In Focus: States Easing Interstate Branch Curbs

WASHINGTON — States are slowly lifting the restrictions they have imposed on interstate banking and branching.

In recent years 16 states, including Oklahoma and Hawaii, have eased curbs on banks’ crossing their borders, such as requiring the purchase of an existing bank. The Utah Legislature has passed a similar bill that the governor is expected to sign this week, and bills are pending in New Hampshire and Tennessee.

“States are beginning to look at the restrictions and beginning to rethink those restrictions,” said Montrice Yakimov, senior vice president and director of regulatory affairs at the Conference of State Bank Supervisors. “The fact that bills are being introduced is testimony that states are looking at it.”

The Riegle-Neal Interstate Banking and Branching Efficiency Act of 1994 set the stage for nationwide banking. However, the law gave states until mid-1997 to impose conditions on entry. Most states did.

Most required entrants to buy a bank that had operated in the state for at least five years. Most also required reciprocal treatment for their banks by the home state of the acquiring bank. For instance, a bank based in Virginia could enter North Carolina provided North Carolina banks could enter Virginia under the same rules.

Only two states, Texas and Montana, barred entry altogether, but Texas opened its borders in September 1999, and Montana’s will open in October.

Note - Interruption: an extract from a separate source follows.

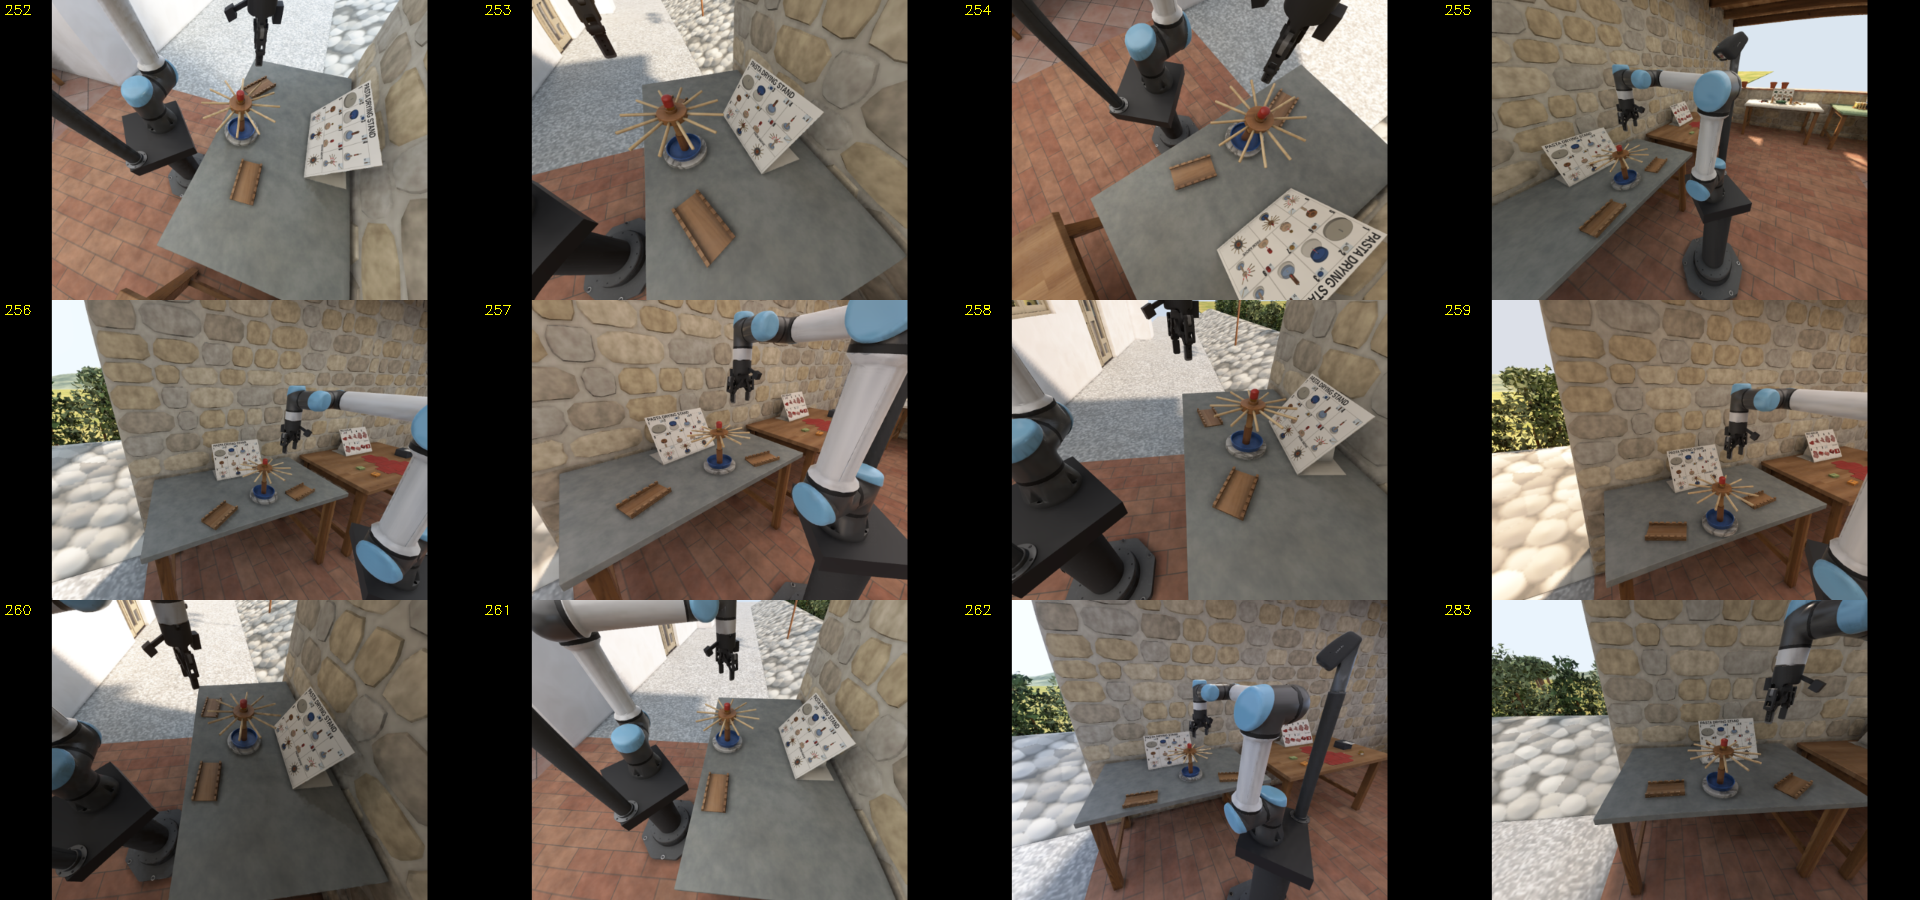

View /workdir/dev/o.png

When the federal law was enacted in 1994, many community bankers feared out-of-state banks would come in, win away customers, and drive down their businesses’ values. However, smaller banks, particularly those in communities near state borders, are being hamstrung by conditions the states imposed.

Randy D. Dennis, president of DD&F Consulting Group in Little Rock, Ark., said interest in repealing these conditions has grown in the last six to nine months as more banks want to sell or buy branches in other states. “You’re seeing a lot of banks shutting down branches, so you’re having interest across state lines,” he said. “What’s happening is, bankers are just beginning to realize that they can’t do it.”

PhilipK. Smith, managing director of the Memphis law firm of Gerrish & McCreary, said that as “barriers break down, the changes in the law help the community banks.” States will continue to ease their restrictions until banks are allowed to buy or start banks in any state without restriction, he predicted. “The next step will be bordering states with no reciprocity, and at some point national” interstate banking “with no reciprocity.”

The issue of reciprocity prevented David Holland, president of Citizens Bank in Hickman, Ky., from branching into Tennessee. Because Kentucky still requires entrants to buy an existing bank, Tennessee would not let Citizens cross the border to expand its operations.

Mr. Holland said his only alternative was to establish a bank in Tennessee with capital raised from investors in that state and to operate it for five years before incorporating it as a branch — an expensive, time-consuming process.

So until Kentucky changes its law, Mr. Holland said, branching into the state is not feasible. “If they won’t, it’s just a dead issue as far as we’re concerned,” he said.

After several years of debate, the Hawaii Legislature passed a law, which took effect Jan. 1, that lets banks enter the state by opening a new bank or branch even if the bank’s home state does not allow de novo entry.

“Our position was, we believe it should be open,” said Lynne Himeda, deputy commissioner of the Hawaii Division of Financial Institutions.

In New Hampshire, pending legislation would remove the five-year restriction and let entrants start new banks. However, if an existing New Hampshire bank is bought, the legislation would require conditions in the acquirer’s home state to be “no more restrictive” than New Hampshire’s laws.

Tennessee’s bill mirrors New Hampshire’s, and the Utah legislation would allow de novo branching as long as the bank’s home state offers reciprocal treatment.

States are not alone in reconsidering their responses to the 1994 federal law. The House Financial Services Committee’s agenda includes a plan to review Riegle-Neal to see “whether the widespread use of the Internet and the evolution of the financial services industry since enactment of this law have made its provisions obsolete.”

Committee spokeswoman Peggy Peterson said she could not elaborate.